This is in contrast to the first appointment, about two years ago, when he was making very few sounds of any kind and not even making any attempts to imitate basic syllables. Even at age two, after Nicholas was born, he wasn’t saying “mama” or “dad.” But now, at nearly three, we have conversations like this:

Thomas: (looking at a book) That’s a BIG TRUCK!!!

Me: Yes, it is.

Thomas: It’s coming towards us!

Me: You’re right!

Thomas: That’s a ball.

Me: Yes, it’s a beach ball.

Thomas: Different colours.

It’s pretty amazing to hear your child saying words and combining them in ways you have no memory of teaching him. It seems clear that during his long silent period, Thomas was absorbing incredible amounts of language information. Which makes sense, now that we know a little more about his personality. He’s quite a cautious little boy. And we always did have the feeling that he understood a lot of what was being said to him, but we (David and I, but me especially) didn’t want to second-guess the experts too much. At any rate, it is a huge relief and a pleasure that he now speaks so well. I suppose things would have worked out all right in the end if we’d never bothered to take him for any of these appointments, but we learned a lot of things that will perhaps be useful when Nicholas starts to learn to talk.

One of the things Thomas likes to talk about these days is the Alphabeasts. These creatures inhabit a big, strange old Victorian house in a book by Wallace Edwards. The animals get up to some strange things:

A is for alligator, awake from a dream
B is for bat, slurping ice cream
C is for cat, who reflects on itself
D is for duck, guarding toys on a shelf
E is for elephant, on the right track
F is for frog, who never looks back
G is for giraffe, minding a tray
H is for hippo, preparing to play
I is for ibis, arranging some pears
J is for jaguar, checking the stairs
K is for kingfisher, the best in the box
L is for lion, styling his locks
M is for mandrill, expecting a call
N is for narwhal, wrapped in a shawl
O is for octopus, changing a light
P is for pig, tucked in for the night
Q is for quetzal, decorating with flowers
R is for rhino, daydreaming for hours
S is for swan, dancing with glee
T is for tarantula, arriving for tea
U is for unicorn, the shyest of beasts
V is for vulture, dying to feast
W is for warthog, feeling under the weather
X is for xenosaur, composing a letter
Y is for yak, seeking a path
Z is for zebra, taking a bath.

It’s a great book with beautiful illustrations, and Thomas likes us to read it to him often. Sometimes when I’m getting Nicholas ready for bed, I can hear him reading it to himself, too. And lately, Thomas has been reciting it to his dad at bedtime. Here’s a recording: Thomas recites Alphabeasts

I highly recommend this book as a gift. The pictures are beautiful, and there’s lots going on in them to keep little minds occupied. A two-year-old couldn’t possibly grasp it all, but from the reviews I read on Amazon, it seems to be quite popular with this age group.

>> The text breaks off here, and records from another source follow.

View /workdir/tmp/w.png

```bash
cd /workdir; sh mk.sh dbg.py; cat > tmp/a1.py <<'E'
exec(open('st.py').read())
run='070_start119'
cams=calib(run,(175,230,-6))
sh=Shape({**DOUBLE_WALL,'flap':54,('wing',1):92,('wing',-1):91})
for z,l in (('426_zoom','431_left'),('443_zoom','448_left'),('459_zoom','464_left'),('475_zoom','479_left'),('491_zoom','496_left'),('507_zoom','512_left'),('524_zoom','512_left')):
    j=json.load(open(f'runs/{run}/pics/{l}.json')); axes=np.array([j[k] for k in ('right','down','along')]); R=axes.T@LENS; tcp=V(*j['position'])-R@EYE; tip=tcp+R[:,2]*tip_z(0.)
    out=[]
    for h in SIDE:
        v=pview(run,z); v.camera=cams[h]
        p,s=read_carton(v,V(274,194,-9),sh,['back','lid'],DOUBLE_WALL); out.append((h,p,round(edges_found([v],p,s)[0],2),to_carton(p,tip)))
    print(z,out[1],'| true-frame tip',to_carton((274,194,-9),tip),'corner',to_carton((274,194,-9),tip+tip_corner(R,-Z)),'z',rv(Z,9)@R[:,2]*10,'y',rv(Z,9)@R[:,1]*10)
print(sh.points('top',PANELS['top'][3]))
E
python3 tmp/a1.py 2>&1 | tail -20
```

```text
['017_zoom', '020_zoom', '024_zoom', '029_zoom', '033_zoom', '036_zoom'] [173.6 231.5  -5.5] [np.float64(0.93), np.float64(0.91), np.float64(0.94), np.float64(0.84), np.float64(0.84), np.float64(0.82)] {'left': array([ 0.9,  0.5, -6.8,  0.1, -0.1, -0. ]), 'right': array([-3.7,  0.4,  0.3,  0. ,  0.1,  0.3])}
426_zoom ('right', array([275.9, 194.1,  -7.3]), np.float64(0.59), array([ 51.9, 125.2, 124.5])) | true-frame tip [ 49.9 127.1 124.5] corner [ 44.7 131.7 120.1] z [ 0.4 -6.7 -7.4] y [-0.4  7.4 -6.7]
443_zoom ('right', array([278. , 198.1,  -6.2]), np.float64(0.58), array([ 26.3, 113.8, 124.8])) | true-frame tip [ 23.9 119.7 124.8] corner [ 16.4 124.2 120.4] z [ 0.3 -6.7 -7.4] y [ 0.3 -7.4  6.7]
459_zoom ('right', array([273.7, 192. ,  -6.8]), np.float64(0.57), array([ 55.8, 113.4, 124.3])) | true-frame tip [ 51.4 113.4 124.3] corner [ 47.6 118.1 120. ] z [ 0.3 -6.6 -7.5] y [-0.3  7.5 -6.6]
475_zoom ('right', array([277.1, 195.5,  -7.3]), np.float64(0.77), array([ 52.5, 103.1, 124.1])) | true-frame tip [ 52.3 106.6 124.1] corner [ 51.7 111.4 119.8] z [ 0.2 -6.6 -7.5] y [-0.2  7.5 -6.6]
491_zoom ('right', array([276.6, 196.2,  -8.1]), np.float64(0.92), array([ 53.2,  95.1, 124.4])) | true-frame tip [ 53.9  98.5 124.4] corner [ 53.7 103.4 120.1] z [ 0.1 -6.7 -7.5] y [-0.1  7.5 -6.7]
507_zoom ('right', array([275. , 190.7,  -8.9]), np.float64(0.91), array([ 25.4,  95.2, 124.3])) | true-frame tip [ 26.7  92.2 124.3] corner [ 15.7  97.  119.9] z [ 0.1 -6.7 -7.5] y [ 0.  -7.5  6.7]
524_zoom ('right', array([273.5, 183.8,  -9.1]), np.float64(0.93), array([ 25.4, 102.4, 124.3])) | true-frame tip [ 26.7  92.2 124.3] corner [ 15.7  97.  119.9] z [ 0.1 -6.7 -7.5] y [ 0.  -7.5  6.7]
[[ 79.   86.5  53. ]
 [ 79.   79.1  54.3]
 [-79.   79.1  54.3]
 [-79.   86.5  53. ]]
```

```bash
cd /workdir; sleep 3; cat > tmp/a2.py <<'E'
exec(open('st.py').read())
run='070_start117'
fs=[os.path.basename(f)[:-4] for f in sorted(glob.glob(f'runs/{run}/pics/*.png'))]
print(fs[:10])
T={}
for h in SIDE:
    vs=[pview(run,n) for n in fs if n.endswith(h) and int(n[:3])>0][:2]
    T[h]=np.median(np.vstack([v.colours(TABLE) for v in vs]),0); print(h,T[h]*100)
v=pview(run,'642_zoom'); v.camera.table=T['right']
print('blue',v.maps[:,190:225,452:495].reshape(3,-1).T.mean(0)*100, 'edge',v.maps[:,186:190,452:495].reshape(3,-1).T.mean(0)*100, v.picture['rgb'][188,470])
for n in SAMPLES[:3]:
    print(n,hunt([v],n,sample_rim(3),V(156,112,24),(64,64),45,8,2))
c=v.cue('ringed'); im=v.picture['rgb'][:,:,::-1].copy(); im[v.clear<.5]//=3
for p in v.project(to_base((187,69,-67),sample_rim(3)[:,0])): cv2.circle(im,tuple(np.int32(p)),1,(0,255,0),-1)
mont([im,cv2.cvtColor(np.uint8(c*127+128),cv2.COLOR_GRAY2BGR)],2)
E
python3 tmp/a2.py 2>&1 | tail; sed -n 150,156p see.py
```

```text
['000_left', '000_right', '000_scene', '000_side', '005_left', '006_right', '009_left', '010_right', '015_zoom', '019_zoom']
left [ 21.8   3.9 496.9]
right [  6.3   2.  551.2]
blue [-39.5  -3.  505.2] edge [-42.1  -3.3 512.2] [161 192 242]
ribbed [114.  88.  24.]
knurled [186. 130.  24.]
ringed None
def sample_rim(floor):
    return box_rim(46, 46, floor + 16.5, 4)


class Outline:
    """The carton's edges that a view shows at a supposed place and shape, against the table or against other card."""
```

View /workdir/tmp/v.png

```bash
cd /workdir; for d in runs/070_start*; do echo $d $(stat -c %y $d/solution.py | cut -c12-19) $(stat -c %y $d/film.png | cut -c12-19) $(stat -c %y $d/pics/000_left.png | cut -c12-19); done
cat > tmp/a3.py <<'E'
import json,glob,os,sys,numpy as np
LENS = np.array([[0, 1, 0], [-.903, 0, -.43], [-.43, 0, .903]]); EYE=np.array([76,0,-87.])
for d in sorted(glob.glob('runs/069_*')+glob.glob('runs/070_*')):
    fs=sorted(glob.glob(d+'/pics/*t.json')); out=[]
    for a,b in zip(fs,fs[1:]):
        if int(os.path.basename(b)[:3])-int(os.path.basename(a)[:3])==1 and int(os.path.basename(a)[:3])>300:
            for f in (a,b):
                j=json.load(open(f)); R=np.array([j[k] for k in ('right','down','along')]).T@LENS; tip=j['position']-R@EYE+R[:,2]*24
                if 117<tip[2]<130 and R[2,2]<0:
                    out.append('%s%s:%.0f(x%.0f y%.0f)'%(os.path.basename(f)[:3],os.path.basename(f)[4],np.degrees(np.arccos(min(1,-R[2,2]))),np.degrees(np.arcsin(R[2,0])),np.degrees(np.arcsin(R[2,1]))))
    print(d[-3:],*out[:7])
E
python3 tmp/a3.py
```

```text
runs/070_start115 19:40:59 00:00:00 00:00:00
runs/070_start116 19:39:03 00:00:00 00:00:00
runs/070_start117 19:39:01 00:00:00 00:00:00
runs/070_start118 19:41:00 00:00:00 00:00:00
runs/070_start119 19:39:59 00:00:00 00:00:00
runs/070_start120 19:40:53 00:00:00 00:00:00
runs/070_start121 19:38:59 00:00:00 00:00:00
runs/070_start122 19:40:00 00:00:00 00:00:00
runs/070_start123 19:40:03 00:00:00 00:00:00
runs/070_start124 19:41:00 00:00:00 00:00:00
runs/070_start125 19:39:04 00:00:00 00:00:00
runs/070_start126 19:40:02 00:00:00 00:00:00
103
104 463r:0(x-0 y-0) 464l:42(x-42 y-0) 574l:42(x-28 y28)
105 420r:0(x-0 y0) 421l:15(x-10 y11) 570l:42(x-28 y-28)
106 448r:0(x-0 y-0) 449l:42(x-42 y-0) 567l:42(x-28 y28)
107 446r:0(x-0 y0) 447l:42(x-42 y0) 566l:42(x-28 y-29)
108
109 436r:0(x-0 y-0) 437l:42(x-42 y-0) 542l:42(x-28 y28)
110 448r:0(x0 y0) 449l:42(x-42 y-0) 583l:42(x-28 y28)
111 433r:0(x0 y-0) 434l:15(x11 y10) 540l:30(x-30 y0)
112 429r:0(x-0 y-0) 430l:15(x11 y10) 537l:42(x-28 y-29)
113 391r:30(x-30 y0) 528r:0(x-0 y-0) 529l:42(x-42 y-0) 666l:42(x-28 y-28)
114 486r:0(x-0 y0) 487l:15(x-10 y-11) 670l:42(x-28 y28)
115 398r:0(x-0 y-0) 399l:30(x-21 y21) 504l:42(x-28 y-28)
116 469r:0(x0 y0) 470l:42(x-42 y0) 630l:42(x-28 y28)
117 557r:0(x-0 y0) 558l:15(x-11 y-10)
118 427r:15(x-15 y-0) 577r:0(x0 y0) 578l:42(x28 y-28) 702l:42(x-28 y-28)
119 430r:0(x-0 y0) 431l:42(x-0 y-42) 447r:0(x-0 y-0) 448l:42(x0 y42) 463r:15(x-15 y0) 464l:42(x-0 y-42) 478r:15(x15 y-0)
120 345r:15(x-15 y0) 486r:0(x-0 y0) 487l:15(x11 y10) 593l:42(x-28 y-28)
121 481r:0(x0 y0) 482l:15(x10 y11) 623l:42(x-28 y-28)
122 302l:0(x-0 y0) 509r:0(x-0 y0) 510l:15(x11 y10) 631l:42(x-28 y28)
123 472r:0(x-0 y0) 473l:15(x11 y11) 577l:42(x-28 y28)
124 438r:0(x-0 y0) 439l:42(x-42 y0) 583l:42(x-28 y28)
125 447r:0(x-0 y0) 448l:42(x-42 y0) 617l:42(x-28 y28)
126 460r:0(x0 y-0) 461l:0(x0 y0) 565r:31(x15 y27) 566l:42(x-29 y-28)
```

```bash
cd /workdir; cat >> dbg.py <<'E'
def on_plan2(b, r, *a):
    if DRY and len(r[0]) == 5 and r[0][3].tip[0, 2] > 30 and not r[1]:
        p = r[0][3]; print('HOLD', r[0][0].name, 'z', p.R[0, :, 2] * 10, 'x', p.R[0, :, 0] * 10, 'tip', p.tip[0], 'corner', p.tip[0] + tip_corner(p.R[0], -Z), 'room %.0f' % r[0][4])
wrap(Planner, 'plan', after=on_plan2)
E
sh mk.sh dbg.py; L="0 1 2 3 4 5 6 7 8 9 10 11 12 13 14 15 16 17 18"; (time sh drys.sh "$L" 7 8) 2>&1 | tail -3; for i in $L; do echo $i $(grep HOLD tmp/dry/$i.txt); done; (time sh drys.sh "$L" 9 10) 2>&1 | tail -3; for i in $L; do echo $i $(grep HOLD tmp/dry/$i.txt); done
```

And just for fun, here’s a little recording of last night’s storytime with Dad – Up and Down, by Oliver Jeffers: Thomas reads Up and Down

Canal adventure

Today we took Nicholas out to the canal for the very first time, and Thomas for the first time on skates. The skates are strap-on blades from Canadian Tire that attach to his boots. He also has a new, huge black helmet that makes him look like Darth Vader, and an orange frame to help him balance.

Overall, I think this first skate went pretty well. Thomas skated (well, kind of walked on his blades while holding on to me or his dad or the frame) to Pig Island from the Bank Street Bridge. We were hoping to get all the way to Fifth Avenue to get Beavertails, but Thomas started to get a bit impatient. So we took off the skates and loaded him back into the stroller, where he and his brother happily chatted during the walk home, and admired the beautiful pink wintry sunset (“Rainbow colours in sky!” said Thomas).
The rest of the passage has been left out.